Russian Strikes in Zaporizhzhia Region Raise Death Toll, Safety Fears 

Russia concentrated its attacks Friday on the area around Zaporizhzhia, one of the four areas of eastern Ukraine that it claims to have annexed.

The Ukrainian governor of the Zaporizhzhia region said that Russian forces had fired more missiles at the regional capital on Friday and had used Iranian-made Shahed-136 drones there for the first time.

The death toll from earlier missile strikes on apartment buildings in the city of Zaporizhzhia rose to 12.

In other Moscow-annexed areas, Russia’s Defense Ministry reported its forces had repelled Ukrainian advances near the city of Lyman and had retaken three villages elsewhere in the eastern Donetsk region.

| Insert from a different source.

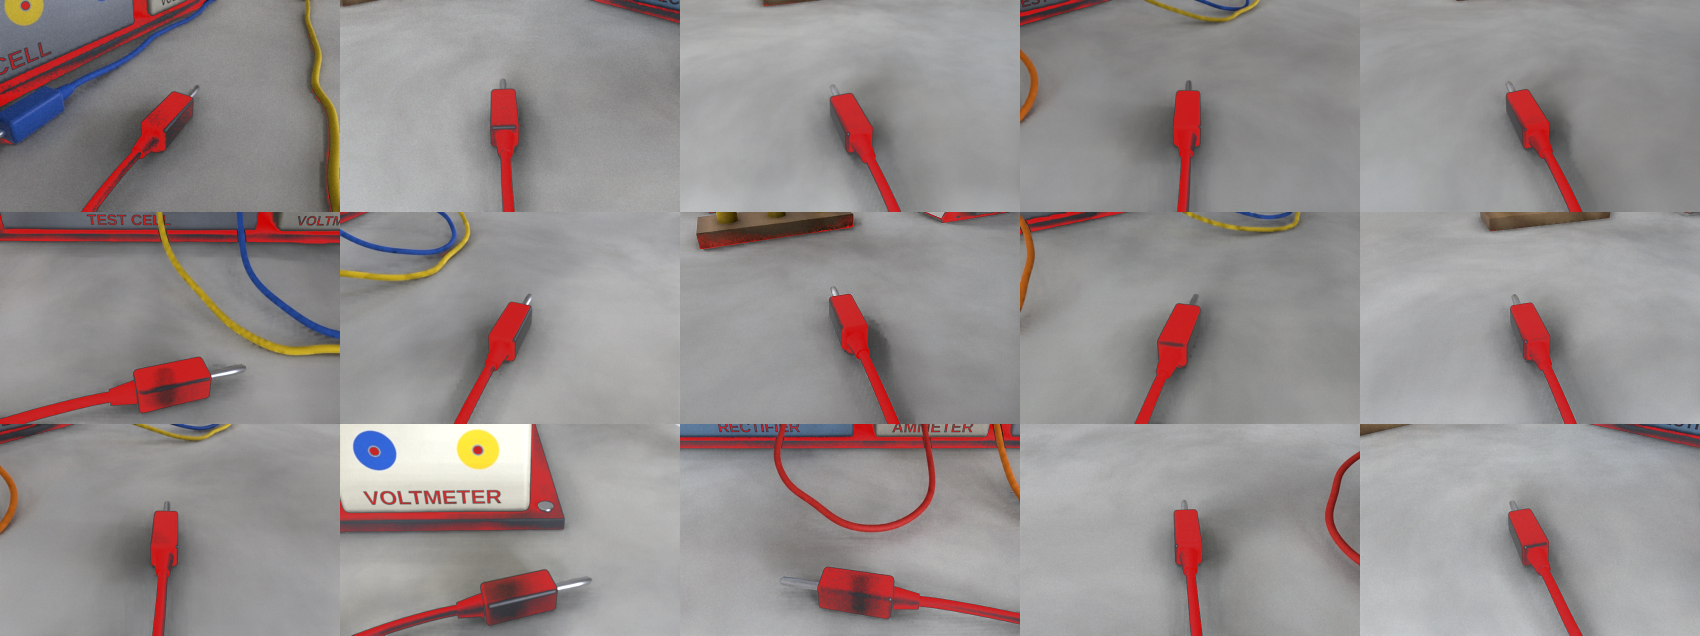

The ministry said Russian forces also had prevented Ukrainian troops from advancing on several villages in the Kherson region.

Communication troubles

Meanwhile, Ukrainian troops have reported outages of their Starlink communication devices on the front line that may have prevented troops from liberating territory held by Russian forces, according to Ukrainian officials and soldiers.

Thousands of Starlink terminals, made by Elon Musk-owned SpaceX, were purchased by the U.S. government and crowdfunded by donors to help Ukrainian troops operate drones, receive vital intelligence updates and communicate with each other in areas where there are no other secure networks, the Financial Times reported.

Some of the outages led to a “catastrophic” loss of communication in recent weeks, said a senior Ukrainian government official with direct knowledge of the issue. Many outages were reported in the south, around the Kherson and Zaporizhzhia regions, but also along the front line in eastern Kharkiv, Donetsk and Luhansk.

Musk and SpaceX did not respond to requests for comment, the Times said. But later, on Twitter, Musk said, “As for what’s happening on the battlefield, that’s classified.”

Ukrainian claim successes

Ukrainian forces have liberated 2,434 square kilometers and 96 settlements in the eastern part of the country in their latest offensive, President Volodymyr Zelenskyy said in a video address Friday. 

 

Zelenskyy also said that in the last week alone, Kyiv’s forces had taken 776 square kilometers and 29 settlements in the eastern region. On Thursday, he said more than 500 square kilometers had been recaptured in the south.

Nuclear worries

Fighting near the Russian-occupied Zaporizhzhia Nuclear Power Plant has alarmed nuclear energy watchdogs. An accident there could release 10 times the potentially lethal radiation as the world’s worst nuclear disaster at Chernobyl in Ukraine 36 years ago, Ukrainian Environmental Protection Minister Ruslan Strilets said Friday.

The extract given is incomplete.